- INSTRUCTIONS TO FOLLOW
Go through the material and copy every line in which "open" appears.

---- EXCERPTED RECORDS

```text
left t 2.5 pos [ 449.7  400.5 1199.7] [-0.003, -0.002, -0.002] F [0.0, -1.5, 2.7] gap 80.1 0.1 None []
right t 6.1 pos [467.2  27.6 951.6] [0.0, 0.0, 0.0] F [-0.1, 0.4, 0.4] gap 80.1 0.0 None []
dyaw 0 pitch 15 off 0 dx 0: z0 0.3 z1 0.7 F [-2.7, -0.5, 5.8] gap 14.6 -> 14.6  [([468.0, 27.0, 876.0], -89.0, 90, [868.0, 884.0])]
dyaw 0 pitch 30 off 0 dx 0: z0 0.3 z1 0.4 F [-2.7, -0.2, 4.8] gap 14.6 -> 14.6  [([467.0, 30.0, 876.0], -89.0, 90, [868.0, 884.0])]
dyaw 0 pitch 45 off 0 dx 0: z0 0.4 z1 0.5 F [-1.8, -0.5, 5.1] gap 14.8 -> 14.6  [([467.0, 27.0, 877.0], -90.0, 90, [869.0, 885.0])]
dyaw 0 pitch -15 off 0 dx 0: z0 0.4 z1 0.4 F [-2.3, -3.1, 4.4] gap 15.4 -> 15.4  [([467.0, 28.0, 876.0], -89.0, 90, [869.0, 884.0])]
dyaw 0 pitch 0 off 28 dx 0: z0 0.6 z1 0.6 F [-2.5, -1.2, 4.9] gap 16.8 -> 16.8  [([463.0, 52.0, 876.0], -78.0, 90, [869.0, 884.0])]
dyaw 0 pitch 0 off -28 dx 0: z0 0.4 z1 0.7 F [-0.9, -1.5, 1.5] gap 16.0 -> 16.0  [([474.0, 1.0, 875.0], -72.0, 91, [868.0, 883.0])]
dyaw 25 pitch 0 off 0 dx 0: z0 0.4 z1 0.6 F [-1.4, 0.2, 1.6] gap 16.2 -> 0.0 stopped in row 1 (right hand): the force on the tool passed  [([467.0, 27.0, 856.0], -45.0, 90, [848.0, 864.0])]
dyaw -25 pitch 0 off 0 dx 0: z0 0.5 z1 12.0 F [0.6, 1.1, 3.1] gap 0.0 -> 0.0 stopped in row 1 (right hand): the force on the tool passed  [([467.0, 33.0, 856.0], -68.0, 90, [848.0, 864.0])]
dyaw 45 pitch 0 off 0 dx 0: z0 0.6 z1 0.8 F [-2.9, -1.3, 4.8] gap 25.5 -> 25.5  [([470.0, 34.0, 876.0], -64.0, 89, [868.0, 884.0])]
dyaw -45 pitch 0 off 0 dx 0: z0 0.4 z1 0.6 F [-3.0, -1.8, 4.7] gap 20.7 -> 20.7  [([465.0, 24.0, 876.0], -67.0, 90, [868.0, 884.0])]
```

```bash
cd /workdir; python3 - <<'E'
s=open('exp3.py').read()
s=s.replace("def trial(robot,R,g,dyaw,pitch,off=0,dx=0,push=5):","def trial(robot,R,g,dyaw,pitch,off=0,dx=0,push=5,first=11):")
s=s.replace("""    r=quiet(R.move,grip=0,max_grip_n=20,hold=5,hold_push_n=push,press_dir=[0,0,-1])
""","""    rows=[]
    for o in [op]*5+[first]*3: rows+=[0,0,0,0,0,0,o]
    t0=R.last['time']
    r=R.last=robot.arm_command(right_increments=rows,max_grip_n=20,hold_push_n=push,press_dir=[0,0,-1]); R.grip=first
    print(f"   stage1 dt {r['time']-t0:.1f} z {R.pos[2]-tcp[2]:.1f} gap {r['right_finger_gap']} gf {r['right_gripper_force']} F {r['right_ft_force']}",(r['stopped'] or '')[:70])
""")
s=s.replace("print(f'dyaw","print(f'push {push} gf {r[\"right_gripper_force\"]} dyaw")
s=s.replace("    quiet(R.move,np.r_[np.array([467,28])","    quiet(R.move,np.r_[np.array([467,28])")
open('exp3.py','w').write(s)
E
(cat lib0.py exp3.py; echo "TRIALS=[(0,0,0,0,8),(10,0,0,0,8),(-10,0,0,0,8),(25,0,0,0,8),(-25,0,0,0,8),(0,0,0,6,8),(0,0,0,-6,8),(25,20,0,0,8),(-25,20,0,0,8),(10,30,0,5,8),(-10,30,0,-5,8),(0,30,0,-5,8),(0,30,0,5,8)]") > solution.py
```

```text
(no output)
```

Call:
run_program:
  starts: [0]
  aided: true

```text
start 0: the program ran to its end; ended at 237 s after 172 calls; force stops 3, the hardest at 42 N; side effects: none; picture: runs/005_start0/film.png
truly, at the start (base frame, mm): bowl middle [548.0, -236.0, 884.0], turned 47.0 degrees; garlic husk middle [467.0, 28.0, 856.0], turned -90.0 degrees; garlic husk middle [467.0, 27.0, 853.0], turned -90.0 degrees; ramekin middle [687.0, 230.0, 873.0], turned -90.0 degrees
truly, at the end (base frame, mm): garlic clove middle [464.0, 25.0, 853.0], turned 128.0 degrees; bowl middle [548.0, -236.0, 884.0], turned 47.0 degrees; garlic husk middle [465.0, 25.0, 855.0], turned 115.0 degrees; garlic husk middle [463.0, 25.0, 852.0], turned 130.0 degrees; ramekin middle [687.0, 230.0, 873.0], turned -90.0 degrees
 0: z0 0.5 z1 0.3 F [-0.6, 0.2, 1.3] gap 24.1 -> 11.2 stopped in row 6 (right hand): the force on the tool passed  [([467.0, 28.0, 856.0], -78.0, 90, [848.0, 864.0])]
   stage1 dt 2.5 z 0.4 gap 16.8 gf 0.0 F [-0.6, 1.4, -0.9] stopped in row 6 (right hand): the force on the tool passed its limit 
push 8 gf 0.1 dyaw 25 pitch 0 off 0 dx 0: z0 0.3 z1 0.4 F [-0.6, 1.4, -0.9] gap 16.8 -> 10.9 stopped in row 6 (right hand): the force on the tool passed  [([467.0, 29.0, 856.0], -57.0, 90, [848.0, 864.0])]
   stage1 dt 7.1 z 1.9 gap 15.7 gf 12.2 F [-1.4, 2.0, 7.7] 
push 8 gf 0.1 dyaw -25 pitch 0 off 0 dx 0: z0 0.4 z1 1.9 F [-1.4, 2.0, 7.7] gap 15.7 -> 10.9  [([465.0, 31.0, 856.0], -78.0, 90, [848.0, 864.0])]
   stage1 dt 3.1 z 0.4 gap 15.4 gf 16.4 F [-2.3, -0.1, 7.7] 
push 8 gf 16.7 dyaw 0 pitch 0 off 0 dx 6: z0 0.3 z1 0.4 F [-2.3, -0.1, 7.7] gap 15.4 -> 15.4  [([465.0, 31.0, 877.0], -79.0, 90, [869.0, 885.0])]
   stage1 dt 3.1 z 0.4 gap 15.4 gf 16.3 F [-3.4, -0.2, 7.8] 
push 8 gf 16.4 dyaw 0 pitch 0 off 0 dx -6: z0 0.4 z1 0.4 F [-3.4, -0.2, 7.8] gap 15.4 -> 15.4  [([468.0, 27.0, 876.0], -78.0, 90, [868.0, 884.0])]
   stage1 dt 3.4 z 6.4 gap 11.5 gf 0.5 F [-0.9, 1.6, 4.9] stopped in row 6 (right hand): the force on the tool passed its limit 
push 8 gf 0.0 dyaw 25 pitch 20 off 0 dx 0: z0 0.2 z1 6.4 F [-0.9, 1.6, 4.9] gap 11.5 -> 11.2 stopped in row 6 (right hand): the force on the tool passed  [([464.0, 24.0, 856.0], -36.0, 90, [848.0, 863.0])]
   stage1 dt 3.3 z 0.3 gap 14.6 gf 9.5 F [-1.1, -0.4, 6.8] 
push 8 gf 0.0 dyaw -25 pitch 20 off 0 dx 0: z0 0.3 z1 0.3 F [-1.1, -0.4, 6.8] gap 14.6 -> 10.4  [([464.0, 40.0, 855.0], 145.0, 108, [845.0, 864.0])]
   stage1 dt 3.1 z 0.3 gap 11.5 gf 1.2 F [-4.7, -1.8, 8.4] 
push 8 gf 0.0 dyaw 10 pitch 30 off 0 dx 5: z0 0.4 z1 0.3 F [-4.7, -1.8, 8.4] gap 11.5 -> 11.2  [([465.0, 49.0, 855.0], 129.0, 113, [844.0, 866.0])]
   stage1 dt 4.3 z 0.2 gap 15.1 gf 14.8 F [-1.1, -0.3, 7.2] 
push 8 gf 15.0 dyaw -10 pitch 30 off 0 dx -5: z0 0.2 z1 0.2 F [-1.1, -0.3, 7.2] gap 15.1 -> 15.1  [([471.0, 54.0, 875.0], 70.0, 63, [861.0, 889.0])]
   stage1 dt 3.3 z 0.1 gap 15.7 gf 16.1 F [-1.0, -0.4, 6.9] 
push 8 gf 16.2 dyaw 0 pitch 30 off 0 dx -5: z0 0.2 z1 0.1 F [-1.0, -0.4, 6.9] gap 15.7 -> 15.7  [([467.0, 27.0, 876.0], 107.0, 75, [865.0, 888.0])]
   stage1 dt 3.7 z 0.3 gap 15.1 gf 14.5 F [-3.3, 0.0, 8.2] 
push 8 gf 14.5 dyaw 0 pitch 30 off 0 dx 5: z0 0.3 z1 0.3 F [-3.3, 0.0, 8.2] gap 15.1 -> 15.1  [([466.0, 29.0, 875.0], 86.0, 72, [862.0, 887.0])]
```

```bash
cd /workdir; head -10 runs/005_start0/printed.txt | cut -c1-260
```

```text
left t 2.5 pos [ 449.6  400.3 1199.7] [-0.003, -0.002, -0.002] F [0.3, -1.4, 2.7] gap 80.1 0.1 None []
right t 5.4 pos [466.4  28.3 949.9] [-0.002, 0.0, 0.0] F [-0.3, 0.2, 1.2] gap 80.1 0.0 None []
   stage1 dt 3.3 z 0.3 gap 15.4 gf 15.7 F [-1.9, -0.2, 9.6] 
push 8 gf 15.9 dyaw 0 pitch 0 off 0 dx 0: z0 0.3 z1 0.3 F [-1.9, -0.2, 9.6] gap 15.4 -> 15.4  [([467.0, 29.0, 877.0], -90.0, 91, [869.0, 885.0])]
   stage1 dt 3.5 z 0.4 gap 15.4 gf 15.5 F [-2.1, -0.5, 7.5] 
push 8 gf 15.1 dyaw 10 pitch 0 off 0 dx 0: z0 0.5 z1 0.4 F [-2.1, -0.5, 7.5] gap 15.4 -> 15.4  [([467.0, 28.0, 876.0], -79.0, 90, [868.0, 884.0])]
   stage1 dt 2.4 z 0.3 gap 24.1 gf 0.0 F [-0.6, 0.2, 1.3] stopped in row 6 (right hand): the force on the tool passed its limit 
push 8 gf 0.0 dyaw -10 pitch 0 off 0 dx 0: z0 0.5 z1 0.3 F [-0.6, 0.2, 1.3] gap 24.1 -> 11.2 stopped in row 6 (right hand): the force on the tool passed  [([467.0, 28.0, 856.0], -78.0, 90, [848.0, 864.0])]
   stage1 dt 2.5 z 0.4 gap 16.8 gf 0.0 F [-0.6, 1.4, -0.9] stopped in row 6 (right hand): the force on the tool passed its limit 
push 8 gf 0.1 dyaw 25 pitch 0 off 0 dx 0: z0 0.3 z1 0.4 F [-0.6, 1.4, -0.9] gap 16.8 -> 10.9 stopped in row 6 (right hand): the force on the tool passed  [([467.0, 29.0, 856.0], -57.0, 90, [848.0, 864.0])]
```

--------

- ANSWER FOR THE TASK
s=open('exp3.py').read()
open('exp3.py','w').write(s)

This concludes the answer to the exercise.